With Catchpoint’s Pietrasanta Traceroute, we can send probes with IP-ECN values different from zero to check hop by hop what the IP-ECN value of the probe was when it expired. We may be able to tell you, for instance, that a domain is capable of supporting ECN, but an ISP in between the client and server is bleaching the ECN signal.
ECN is an essential requirement for L4S since L4S uses an ECN mechanism to provide early warning of congestion at the bottleneck link by marking a Congestion Experienced (CE) codepoint in the IP header of packets. After receipt of the packets, the receiver echoes the congestion information to the sender via acknowledgement (ACK) packets of the transport protocol. The sender can use the congestion feedback provided by the ECN mechanism to reduce its sending rate and avoid delay at the detected bottleneck.
ECN and L4S need to be supported by the client and server but also by every device within the network path. It only takes one instance of bleaching to remove the benefit of ECN since if any network device between the source and endpoint clears the ECN bits, the sender and receiver won’t find out about the impending congestion. Our measurements examine how often ECN bleaching occurs and where in the network it happens.
ECN has been around for a while but with the increase in data and the requirement for high user experience particularly for streaming data, ECN is vital for L4S to succeed, and major investments are being made by large technology companies worldwide.
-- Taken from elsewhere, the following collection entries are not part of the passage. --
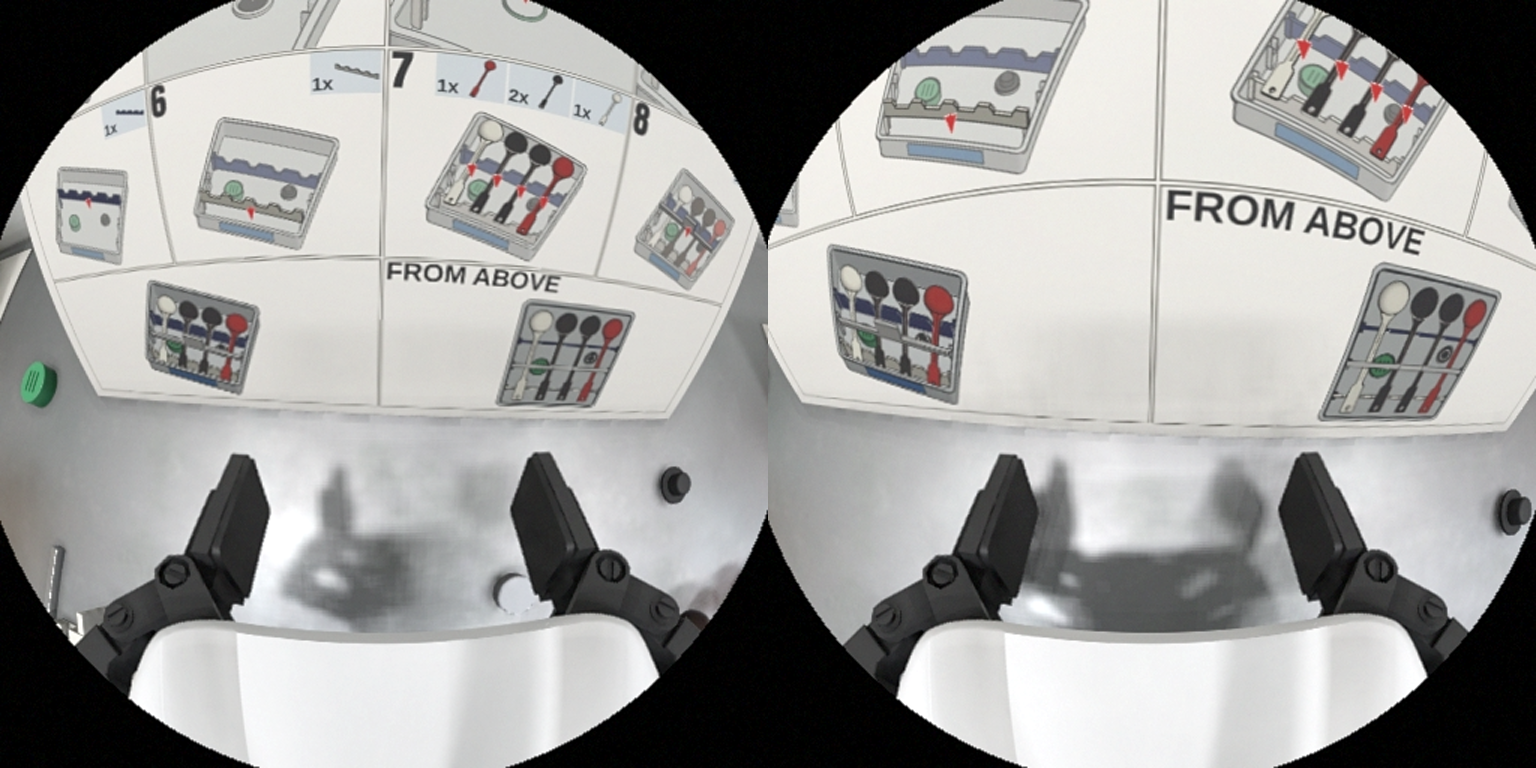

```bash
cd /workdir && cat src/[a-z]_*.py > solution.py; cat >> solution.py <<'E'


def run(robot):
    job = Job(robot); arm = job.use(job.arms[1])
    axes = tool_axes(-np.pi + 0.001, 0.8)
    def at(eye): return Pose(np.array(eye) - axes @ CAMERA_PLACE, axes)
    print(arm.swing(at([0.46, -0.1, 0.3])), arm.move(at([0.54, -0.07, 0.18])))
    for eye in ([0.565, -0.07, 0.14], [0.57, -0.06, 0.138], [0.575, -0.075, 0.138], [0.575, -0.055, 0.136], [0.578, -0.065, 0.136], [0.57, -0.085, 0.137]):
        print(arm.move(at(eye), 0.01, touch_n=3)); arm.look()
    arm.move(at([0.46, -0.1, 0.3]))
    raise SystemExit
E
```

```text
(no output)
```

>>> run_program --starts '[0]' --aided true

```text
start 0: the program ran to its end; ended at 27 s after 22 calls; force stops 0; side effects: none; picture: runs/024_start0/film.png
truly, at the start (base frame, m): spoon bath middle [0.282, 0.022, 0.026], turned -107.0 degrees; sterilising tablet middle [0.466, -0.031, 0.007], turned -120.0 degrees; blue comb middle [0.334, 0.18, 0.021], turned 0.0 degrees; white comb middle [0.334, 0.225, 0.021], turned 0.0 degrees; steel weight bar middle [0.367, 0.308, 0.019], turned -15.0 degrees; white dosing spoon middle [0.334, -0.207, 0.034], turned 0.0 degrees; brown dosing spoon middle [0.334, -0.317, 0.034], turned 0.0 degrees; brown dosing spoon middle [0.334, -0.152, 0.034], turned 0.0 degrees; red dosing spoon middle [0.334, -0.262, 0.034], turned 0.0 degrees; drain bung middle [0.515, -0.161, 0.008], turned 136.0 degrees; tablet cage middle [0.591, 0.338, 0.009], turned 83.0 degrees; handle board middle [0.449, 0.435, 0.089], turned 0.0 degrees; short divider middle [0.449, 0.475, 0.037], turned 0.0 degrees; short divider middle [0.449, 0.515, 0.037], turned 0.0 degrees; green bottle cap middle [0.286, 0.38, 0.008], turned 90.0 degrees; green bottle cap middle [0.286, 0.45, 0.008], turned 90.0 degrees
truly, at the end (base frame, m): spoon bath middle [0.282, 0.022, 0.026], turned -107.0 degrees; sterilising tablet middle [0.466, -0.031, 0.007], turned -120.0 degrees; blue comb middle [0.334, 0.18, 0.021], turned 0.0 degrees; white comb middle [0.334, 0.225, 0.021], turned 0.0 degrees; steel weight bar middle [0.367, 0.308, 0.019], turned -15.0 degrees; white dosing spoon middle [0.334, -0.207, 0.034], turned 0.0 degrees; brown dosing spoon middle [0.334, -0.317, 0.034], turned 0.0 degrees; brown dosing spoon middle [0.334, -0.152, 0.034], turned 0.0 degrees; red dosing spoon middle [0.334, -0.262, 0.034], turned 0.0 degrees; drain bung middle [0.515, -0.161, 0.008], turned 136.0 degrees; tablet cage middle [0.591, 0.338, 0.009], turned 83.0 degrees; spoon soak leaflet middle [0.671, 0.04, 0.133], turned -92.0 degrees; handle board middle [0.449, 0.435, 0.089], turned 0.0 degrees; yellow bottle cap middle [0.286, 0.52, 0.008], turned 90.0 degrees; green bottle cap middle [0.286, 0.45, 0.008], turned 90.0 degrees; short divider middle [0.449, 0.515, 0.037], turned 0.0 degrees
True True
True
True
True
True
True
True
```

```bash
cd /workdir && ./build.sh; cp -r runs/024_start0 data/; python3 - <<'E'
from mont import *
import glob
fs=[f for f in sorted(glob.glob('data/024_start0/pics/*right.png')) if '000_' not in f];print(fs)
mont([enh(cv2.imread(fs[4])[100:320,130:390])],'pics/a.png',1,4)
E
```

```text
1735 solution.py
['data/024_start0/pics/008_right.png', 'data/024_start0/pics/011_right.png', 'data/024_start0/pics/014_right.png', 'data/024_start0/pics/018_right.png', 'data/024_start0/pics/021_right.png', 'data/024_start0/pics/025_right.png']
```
L4S aims at reducing packet loss - hence latency caused by retransmissions - and at providing as responsive a set of services as possible. In addition to that, we have seen significant momentum from major companies lately - which always helps to push a new protocol to be deployed.
If ECN bleaching is found, this means that any methodology built on top of ECN to detect congestion will not work.
Thus, you are not able to rely on the network to achieve what you want to achieve, i.e., avoid congestion before it occurs – since potential congestion is marked with Congestion Experienced (CE = 3) bit when detected, and bleaching would wipe out that information.
The causes behind ECN bleaching are multiple and hard to identify, from network equipment bugs to debatable traffic engineering choices and packet manipulations to human error.
For example, bleaching could occur from mistakes such as overwriting the whole ToS field when dealing with DSCP instead of changing only DSCP (remember that DSCP and ECN together compose the ToS field in the IP header).
Nowadays, network operators have a good number of tools to debug ECN bleaching from their end (such as those listed here) – including Catchpoint’s Pietrasanta Traceroute. The large-scale measurement campaign presented here is an example of a worldwide campaign to validate ECN readiness. Individual network operators can run similar measurement campaigns across networks that are important to them (for example, customer or peering networks).
The findings presented here are based on running tests using Catchpoint’s enhanced traceroute, Pietrasanta Traceroute, through the Catchpoint IPM portal to collect data from over 500 nodes located in more than 80 countries all over the world. By running traceroutes on Catchpoint’s global node network, we are able to determine which ISPs, countries and/or specific cities are having issues when passing ECN marked traffic. The results demonstrate the view of ECN bleaching globally from Catchpoint’s unique, partial perspective. To our knowledge, this is one of the first measurement campaigns of its kind.
Beyond the scope of this campaign, Pietrasanta Traceroute can also be used to determine if there is incipient congestion and/or any other kind of alteration and the level of support for more accurate ECN feedback, including if the destination transport layer (either TCP or QUIC) supports more accurate ECN feedback.